We maintain our HOLD recommendation on Maxis with a lowered DCF-derived fair value of RM3.90/share (previously RM4.34/share). This is based on a raised WACC discount rate of 8.4% (previously 6.3%) as we tweak our cost of equity higher and terminal growth rate assumption of 2%, while reflecting a neutral ESG score of 3 stars. This also implies an FY22F EV/EBITDA of 11x, below its 3-year average of 12x.
Our forecasts are maintained as Maxis’ 1HFY22 net profit of RM627mil came in within expectations, making up 55% of ours and 49% of streets FY22 estimates. As a comparison, 1H accounted for 50%–56% of its full-year results over the past 4 years.
The group declared its second interim dividend of 5 sen, bringing YTD dividend to 10 sen per share and represents 56% of our FY22F estimate. This translates to a dividend payout ratio of 119% but only 39% of 2QFY22 EBITDA and 33% of operating free cash flow.
YoY, Maxis’ 1HFY22 net profit fell 10% due to higher depreciation and amortisation charges from spectrum rights’ useful life revisions and prosperity tax impact. Stripping these off, Maxis’ core profit of RM699mil was flattish compared to 1HFY21.
On a QoQ basis, Maxis’ core net profit increased 16% despite flattish sales. This is primarily due to lower operating expenses, particularly from traffic cost (-5%) and staff cost (-8%).
In consumer business, net subscribers rose 172K as postpaid, prepaid and home connectivity contributed positively, bringing total subscribers to 9.7mil as of 2QFY22, an increase of 1.8% QoQ.

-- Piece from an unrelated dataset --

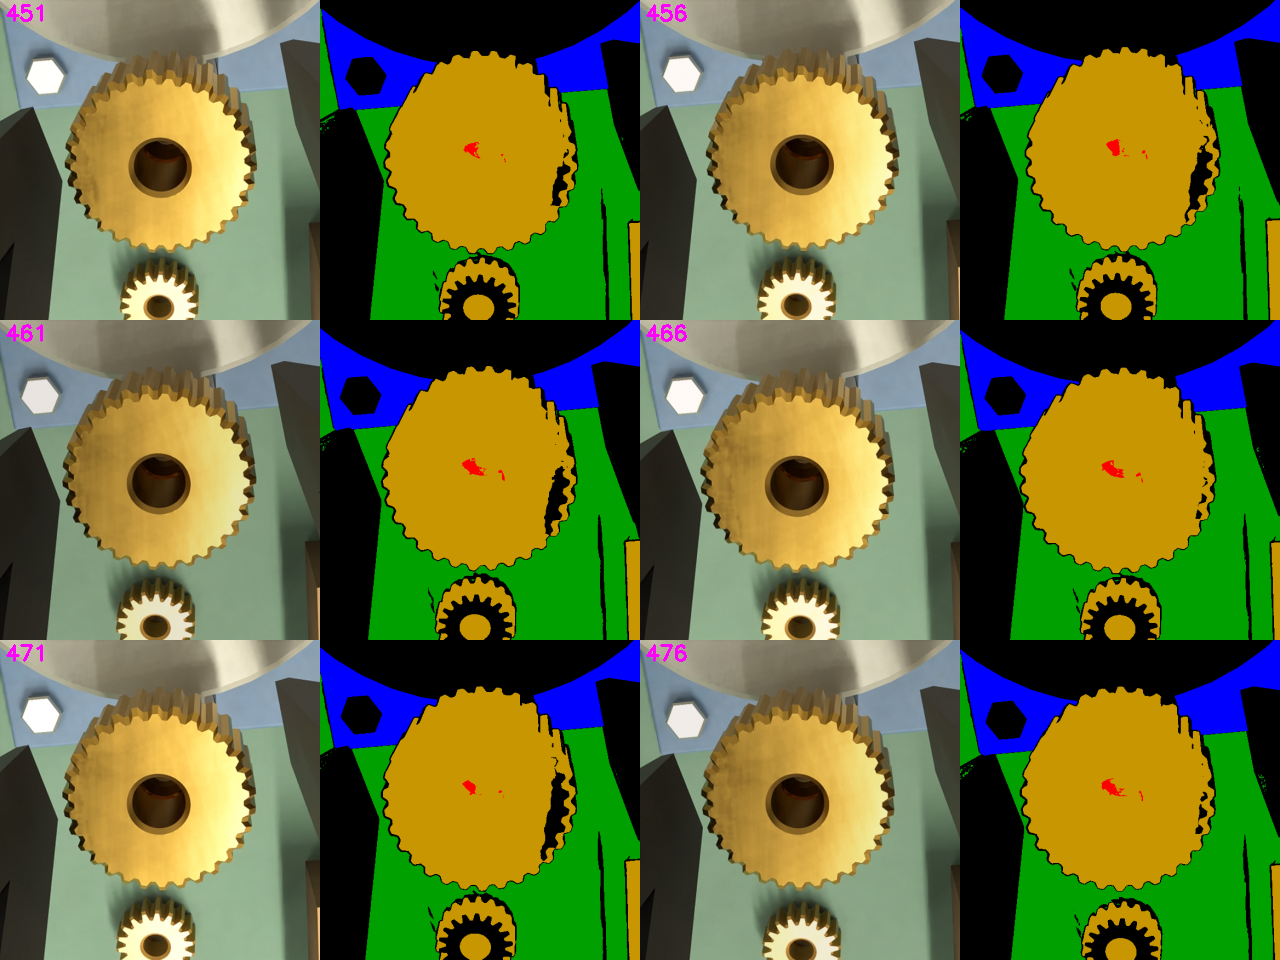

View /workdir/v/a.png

Blended APU improved RM1/month to RM57/month as the larger prepaid subscription base experienced an overall ARPU increase of 3% to RM39/month, as well as postpaid ARPU growing by RM1/month to RM79/month due to increased international roaming as borders reopened.
In terms of capex, Maxis’ 1HFY22 expanded 30% YoY to RM412mil, as the group continued to focus on improving 4G coverage connectivity. The represents 32% of our fullyear estimate of RM1.3bil. We deem this in line with our expectations as Maxis’ capex cycle is typically slow during the 1H and escalate in the 2H of the year.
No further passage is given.